Unfortunately when Big Ben chimed two weeks ago to bring in the New Year, the debt collectors weren’t listening to our renditions of ‘Auld Lang Syne’ – for old acquaintance hasn’t been forgotten, and if you’ve received a credit card statement lately it’s sure to have been brought to mind.
As sure as eggs are eggs you’ve overspent on your credit and store cards over the festive season and it may seem like a difficult task just to pay off the bare minimum in interest each month.

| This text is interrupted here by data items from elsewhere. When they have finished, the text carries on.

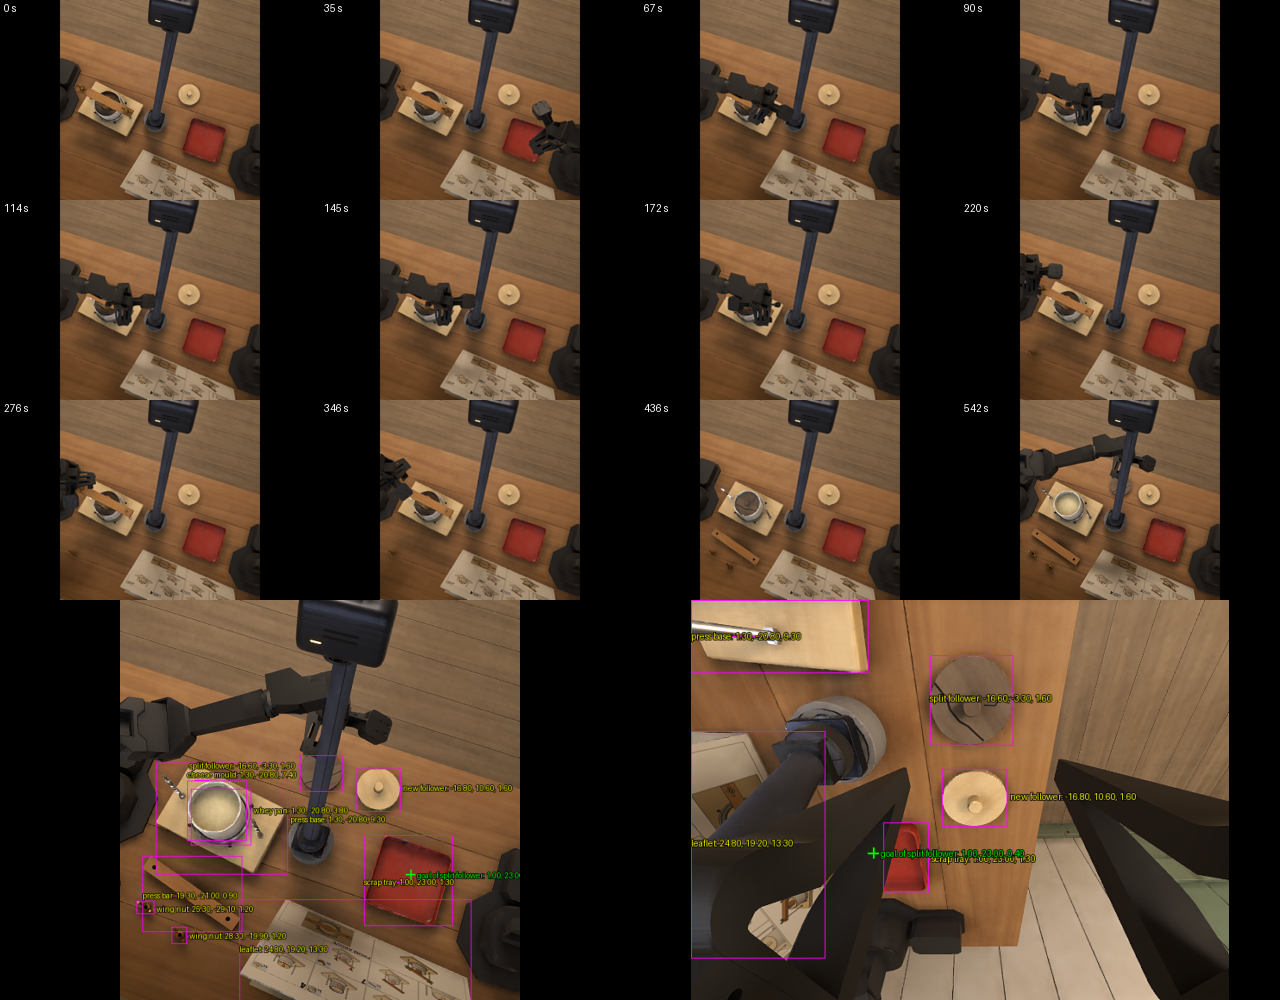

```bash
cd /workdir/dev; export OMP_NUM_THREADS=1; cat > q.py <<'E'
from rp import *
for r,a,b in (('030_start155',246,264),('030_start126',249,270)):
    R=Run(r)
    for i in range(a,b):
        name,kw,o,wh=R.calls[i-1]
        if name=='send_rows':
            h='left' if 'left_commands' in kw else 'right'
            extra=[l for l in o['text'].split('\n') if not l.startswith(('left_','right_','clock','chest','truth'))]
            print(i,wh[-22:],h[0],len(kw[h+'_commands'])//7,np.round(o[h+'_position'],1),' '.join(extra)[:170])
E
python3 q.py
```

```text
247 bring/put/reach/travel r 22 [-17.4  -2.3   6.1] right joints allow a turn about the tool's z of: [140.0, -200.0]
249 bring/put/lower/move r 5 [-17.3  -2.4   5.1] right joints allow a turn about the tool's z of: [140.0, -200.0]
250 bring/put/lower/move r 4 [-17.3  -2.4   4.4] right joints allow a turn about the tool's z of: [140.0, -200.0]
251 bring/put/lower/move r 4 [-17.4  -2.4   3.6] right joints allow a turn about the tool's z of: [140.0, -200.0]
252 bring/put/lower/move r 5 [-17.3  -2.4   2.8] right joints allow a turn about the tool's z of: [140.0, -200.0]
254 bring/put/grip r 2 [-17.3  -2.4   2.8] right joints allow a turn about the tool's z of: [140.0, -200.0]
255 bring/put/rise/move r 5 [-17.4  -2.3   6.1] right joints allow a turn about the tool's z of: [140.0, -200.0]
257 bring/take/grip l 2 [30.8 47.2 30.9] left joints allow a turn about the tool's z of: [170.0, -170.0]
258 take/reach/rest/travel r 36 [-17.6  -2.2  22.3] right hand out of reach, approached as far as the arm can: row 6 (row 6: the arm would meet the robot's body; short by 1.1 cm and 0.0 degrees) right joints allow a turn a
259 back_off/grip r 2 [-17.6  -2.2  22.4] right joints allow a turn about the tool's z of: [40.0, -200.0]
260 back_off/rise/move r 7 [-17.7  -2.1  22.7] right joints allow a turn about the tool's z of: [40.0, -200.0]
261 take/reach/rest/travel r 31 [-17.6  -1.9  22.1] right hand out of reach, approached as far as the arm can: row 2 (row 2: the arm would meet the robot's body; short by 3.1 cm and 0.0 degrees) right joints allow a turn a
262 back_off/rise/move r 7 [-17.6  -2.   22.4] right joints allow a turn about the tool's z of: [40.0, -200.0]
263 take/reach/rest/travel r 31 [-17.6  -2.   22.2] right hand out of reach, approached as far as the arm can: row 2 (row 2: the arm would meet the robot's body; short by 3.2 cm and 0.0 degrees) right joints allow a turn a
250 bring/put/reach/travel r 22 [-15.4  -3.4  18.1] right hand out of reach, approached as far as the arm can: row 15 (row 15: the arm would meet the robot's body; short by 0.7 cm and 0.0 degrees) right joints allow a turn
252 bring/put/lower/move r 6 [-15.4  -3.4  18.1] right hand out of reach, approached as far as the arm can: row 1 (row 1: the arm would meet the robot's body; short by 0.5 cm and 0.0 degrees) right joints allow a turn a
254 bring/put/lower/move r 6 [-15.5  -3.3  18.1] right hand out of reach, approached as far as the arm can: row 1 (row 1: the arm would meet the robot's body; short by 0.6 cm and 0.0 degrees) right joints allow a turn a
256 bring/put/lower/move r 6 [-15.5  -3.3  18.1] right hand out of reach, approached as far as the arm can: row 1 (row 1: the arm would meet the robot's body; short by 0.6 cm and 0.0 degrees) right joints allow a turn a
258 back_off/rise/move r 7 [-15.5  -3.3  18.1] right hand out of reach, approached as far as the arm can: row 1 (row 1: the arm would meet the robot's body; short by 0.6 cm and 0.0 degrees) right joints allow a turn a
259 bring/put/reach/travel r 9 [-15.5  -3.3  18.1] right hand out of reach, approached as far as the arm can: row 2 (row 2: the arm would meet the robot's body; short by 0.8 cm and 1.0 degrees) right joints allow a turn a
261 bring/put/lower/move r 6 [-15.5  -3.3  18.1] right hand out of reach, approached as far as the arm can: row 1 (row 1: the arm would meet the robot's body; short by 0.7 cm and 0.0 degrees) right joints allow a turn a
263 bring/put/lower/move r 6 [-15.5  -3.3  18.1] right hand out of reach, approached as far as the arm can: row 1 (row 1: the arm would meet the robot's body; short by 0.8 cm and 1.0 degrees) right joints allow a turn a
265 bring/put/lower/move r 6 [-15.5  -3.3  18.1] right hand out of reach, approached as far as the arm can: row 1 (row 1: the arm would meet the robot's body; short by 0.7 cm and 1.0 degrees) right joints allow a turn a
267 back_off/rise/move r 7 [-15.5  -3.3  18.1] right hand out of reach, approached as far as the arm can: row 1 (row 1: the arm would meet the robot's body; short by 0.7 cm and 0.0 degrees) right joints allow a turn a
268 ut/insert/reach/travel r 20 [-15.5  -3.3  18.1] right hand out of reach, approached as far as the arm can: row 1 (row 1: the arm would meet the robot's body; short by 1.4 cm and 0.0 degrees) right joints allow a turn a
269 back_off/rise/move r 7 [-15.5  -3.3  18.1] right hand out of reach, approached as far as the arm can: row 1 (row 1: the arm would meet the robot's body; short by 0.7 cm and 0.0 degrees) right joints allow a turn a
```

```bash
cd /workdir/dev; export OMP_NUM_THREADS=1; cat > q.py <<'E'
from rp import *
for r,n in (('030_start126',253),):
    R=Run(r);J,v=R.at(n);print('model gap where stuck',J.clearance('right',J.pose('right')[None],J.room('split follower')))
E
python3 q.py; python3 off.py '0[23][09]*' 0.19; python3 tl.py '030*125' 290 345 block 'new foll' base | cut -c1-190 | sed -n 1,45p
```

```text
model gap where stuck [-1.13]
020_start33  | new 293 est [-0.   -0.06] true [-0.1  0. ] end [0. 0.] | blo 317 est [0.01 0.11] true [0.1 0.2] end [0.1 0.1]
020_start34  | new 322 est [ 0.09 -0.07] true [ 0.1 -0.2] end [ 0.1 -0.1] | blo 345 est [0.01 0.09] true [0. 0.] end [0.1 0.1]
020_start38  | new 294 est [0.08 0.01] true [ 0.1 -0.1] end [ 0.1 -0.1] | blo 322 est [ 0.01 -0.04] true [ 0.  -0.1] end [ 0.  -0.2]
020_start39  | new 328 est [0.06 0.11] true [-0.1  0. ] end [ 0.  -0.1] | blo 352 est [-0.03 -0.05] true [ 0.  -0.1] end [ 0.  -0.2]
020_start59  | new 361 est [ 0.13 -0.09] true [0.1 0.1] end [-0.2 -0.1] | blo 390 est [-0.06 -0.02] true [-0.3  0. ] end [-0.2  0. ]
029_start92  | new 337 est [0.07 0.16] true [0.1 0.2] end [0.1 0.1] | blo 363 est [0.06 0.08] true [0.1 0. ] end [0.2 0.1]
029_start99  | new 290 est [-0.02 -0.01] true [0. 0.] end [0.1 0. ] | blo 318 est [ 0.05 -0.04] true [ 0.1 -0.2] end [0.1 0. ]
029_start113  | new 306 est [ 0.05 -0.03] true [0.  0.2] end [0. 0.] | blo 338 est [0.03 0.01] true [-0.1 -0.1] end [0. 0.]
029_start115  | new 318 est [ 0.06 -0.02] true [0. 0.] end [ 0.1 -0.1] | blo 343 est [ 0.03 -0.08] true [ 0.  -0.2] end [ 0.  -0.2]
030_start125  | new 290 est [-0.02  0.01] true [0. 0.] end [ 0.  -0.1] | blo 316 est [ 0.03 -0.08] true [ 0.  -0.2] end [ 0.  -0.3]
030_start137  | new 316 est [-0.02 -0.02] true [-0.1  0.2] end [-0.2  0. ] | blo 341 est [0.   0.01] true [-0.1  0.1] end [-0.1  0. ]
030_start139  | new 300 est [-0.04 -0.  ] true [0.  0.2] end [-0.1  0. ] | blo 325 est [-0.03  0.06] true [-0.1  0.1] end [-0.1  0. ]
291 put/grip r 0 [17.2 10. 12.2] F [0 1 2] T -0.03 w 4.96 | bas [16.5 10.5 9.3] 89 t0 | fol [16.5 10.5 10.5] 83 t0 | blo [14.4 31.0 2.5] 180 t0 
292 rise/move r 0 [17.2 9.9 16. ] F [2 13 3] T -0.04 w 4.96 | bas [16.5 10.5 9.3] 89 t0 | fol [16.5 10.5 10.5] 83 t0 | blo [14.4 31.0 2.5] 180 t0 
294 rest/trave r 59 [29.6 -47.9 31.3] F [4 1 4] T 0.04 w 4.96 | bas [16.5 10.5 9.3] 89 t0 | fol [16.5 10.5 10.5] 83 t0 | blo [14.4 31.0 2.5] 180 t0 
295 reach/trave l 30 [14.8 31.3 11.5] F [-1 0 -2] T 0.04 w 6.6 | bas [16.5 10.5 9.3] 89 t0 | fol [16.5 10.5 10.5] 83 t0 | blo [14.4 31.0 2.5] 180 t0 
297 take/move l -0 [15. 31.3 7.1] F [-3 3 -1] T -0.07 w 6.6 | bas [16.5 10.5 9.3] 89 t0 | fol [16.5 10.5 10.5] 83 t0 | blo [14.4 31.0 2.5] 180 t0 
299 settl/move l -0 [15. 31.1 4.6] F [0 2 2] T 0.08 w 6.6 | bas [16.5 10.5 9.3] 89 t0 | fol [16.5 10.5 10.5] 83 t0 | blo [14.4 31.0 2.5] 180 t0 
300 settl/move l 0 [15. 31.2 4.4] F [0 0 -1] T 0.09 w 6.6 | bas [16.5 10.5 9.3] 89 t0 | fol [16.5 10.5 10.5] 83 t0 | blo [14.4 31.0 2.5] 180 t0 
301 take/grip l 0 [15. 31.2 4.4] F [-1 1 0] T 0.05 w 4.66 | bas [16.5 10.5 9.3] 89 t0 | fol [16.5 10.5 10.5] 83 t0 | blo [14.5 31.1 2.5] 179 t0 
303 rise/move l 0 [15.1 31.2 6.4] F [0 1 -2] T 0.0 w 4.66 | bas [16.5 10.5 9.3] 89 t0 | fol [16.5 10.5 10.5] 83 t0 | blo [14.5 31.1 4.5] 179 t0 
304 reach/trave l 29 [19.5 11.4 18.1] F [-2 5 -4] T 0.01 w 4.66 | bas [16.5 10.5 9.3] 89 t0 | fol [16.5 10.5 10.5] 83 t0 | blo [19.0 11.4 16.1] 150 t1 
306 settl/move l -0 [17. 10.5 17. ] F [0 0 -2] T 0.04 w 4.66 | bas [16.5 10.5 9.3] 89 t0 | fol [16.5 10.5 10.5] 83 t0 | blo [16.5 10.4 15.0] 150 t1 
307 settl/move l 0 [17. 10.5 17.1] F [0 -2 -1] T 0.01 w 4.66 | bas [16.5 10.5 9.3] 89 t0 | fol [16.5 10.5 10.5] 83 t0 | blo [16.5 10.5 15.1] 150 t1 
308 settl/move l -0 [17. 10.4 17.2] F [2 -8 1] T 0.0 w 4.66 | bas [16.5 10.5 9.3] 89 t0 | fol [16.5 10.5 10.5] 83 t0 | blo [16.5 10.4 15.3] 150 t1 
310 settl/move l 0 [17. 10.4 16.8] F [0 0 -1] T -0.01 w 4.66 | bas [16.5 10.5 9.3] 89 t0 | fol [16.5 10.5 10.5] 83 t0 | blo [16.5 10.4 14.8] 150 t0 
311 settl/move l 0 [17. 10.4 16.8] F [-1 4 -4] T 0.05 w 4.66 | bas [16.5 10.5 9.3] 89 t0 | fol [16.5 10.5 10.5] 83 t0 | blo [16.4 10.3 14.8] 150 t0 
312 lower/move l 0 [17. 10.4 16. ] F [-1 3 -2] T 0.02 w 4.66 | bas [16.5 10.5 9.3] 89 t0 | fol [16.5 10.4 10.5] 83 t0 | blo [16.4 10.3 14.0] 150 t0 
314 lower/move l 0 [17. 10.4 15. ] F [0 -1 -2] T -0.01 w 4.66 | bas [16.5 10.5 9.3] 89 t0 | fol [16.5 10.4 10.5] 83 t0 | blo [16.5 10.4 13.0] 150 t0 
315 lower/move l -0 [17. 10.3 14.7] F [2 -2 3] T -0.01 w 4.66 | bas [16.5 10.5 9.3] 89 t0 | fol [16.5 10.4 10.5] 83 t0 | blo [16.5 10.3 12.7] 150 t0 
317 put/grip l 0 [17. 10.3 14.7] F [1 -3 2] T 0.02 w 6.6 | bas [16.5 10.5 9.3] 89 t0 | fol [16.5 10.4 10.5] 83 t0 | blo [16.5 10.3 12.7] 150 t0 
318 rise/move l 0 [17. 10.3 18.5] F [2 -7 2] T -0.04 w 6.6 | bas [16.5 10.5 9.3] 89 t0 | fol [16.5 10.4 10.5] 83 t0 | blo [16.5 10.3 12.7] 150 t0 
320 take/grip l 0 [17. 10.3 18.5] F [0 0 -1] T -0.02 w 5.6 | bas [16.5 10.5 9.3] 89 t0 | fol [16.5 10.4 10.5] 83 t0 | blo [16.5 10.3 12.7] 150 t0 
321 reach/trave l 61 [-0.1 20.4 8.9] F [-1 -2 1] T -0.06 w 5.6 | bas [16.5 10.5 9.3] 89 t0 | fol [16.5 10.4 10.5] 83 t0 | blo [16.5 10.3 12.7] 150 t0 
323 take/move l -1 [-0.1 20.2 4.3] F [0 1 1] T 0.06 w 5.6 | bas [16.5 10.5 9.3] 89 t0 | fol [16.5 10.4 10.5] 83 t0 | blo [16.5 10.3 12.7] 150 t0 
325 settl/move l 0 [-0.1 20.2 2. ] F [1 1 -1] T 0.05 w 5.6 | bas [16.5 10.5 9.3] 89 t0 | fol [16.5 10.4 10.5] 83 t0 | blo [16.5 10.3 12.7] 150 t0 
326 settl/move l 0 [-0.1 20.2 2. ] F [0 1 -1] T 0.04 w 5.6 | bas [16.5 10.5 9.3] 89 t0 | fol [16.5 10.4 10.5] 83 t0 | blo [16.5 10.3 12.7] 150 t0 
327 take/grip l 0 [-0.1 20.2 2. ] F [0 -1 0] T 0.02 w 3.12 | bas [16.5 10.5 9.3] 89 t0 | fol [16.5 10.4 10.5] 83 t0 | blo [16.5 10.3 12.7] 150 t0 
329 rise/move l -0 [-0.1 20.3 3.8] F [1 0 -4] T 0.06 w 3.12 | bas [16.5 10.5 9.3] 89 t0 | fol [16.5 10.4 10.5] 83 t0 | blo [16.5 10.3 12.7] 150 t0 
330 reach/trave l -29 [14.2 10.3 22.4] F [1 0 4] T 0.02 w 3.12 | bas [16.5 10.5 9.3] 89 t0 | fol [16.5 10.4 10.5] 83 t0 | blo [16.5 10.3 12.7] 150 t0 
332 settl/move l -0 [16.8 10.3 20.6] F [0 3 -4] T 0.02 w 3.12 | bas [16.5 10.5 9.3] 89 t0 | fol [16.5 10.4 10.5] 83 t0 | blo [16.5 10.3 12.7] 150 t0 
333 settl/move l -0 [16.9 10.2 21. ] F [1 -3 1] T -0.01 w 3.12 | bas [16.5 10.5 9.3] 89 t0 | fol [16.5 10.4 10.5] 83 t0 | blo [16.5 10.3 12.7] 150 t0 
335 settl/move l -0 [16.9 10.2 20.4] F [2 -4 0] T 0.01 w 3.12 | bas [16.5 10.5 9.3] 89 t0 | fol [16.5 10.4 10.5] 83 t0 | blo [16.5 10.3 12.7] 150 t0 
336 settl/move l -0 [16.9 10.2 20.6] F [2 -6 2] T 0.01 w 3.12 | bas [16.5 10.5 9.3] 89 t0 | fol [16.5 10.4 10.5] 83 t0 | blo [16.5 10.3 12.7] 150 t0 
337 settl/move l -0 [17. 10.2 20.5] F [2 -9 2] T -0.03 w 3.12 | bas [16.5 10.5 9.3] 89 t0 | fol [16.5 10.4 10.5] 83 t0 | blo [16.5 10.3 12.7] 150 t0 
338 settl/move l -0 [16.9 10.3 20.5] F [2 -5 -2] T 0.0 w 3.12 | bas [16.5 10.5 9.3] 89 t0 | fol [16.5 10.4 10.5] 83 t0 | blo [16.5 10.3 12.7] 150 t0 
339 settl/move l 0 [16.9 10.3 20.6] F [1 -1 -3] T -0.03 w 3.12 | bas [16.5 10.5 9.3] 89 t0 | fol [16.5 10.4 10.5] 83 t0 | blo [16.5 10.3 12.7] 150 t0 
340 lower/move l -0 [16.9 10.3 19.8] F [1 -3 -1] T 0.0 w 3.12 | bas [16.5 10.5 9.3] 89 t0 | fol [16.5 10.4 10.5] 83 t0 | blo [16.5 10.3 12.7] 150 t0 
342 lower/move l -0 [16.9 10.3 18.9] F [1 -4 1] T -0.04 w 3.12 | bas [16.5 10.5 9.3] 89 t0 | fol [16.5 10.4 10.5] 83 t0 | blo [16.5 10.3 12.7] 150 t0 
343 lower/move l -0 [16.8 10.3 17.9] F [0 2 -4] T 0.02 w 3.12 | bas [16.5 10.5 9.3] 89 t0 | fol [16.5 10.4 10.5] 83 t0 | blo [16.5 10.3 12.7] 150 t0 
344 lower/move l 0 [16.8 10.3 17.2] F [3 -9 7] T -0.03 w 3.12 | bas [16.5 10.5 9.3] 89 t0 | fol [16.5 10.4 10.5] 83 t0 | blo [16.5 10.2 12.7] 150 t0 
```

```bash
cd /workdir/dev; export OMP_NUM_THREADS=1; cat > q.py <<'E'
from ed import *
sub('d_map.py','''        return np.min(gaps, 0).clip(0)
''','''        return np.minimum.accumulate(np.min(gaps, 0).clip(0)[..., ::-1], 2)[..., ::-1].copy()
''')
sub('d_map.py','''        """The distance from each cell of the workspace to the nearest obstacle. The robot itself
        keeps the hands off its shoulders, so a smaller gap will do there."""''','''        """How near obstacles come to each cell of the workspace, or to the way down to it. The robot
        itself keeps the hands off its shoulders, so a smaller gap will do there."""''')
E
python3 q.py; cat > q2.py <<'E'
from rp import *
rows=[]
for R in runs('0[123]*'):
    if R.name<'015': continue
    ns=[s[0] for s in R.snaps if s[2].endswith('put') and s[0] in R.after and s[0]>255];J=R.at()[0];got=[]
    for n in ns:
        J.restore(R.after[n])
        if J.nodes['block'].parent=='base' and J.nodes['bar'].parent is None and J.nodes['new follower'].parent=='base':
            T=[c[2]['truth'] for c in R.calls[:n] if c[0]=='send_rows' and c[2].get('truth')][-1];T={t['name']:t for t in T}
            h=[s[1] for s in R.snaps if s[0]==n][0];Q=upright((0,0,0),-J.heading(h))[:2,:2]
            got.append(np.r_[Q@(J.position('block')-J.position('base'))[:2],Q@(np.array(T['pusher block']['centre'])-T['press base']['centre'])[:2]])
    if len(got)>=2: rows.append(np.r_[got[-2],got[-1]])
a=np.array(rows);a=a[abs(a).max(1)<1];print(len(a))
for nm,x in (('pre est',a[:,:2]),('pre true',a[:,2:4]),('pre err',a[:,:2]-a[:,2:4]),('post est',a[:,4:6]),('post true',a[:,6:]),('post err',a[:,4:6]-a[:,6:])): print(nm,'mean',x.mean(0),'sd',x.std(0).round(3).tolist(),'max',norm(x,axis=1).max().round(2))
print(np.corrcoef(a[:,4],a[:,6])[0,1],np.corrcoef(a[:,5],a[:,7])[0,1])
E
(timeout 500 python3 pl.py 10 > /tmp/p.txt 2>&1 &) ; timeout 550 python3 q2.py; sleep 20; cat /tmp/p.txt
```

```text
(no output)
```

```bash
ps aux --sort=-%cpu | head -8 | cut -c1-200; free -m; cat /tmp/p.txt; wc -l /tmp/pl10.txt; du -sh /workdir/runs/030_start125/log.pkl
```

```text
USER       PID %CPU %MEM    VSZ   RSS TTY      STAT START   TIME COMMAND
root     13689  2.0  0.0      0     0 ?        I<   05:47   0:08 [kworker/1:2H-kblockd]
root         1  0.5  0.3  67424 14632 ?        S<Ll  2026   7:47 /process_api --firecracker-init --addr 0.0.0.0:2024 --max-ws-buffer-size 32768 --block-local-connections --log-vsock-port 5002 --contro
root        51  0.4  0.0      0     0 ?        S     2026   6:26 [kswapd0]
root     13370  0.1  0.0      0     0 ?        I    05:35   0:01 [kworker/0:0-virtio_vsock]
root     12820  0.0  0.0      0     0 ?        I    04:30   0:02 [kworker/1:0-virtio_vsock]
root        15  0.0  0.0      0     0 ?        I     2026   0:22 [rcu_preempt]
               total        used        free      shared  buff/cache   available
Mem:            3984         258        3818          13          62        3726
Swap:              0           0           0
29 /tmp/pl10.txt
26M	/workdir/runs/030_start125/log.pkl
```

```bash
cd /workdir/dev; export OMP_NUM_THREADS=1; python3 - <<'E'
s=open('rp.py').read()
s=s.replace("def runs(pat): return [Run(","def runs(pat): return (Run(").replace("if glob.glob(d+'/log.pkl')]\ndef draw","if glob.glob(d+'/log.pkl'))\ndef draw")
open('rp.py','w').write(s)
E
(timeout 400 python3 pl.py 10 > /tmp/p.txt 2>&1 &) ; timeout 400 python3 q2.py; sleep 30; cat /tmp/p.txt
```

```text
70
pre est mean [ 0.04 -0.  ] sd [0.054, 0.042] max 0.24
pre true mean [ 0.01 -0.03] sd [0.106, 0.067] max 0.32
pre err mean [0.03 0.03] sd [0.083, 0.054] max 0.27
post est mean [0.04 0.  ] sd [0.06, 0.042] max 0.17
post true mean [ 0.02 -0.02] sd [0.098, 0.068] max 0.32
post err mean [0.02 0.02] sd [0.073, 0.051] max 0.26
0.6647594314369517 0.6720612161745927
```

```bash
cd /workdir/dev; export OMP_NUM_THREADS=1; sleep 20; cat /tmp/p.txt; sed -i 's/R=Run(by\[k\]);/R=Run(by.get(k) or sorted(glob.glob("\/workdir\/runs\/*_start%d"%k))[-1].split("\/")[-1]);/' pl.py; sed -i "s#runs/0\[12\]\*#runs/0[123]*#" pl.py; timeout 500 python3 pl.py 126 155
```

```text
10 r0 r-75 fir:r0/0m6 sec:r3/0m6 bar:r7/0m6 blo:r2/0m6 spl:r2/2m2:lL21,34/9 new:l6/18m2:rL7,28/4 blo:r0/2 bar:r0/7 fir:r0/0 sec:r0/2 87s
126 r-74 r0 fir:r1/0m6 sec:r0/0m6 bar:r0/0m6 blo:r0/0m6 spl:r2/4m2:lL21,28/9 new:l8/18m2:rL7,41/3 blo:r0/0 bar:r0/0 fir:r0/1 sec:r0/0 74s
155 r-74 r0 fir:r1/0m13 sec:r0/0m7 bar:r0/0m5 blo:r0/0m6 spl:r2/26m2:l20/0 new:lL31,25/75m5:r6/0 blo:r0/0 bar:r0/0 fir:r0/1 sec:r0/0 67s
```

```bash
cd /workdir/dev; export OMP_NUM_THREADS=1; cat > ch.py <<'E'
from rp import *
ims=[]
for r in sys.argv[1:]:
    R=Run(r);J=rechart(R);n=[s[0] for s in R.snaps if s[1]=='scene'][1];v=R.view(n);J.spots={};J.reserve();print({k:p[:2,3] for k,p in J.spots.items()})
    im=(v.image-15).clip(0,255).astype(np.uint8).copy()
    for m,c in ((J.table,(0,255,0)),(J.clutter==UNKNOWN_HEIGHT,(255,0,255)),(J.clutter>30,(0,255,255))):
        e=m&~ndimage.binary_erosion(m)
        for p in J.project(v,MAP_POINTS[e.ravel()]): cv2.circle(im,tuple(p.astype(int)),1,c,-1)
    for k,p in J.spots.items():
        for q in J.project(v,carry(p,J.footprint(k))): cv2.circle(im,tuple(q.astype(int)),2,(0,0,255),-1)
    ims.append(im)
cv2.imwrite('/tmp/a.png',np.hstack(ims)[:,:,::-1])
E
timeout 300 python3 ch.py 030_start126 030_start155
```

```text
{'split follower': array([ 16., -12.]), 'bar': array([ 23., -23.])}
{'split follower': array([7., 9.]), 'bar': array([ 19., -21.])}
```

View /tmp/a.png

However, this is a New Year – and with it comes a new regimented and organised you, or at least that’s the theory! So now is the time to fight back against debt.
The first step is to get yourself on to a product that actually allows you to pay some of the capital back. Generally this means one of two courses of action – either a 0% balance transfer card, as Steve Willey discussed last week, or a loan with a low rate of interest.
An advantage loans have is that they could potentially be used to consolidate all of your debts into one simple monthly payment that is actually lower than what you’re already paying out – allowing you to eat into your debt every month.
The choice you’ll need to make is whether you want a secured (homeowner) or an unsecured (personal) loan.
If you live with your parents, or don’t own your own home, then the choice is made for you – as you don’t have collateral to offer, an unsecured loan is the only way to go. Our loans comparison tool will help you find the lowest interest rates on unsecured loans.
However, if you own your own home or have a mortgage, the world is your lending oyster.
Generally unsecured loans are best for those who have immaculate credit ratings, particularly as lenders tighten their acceptance criteria following the credit crunch.
If you’re not sure about your credit rating then contact a credit reference agency such as Experian or Equifax and request a copy of your profile. You can also use our loans Eligibility Checker tool to search for deals that you are likely to be accepted for based on your answers to a brief set of questions which establish your credit profile.
However, the savviest consumers are turning to secured loans which use the equity in your home as security – making lenders more likely to offer you a decent APR.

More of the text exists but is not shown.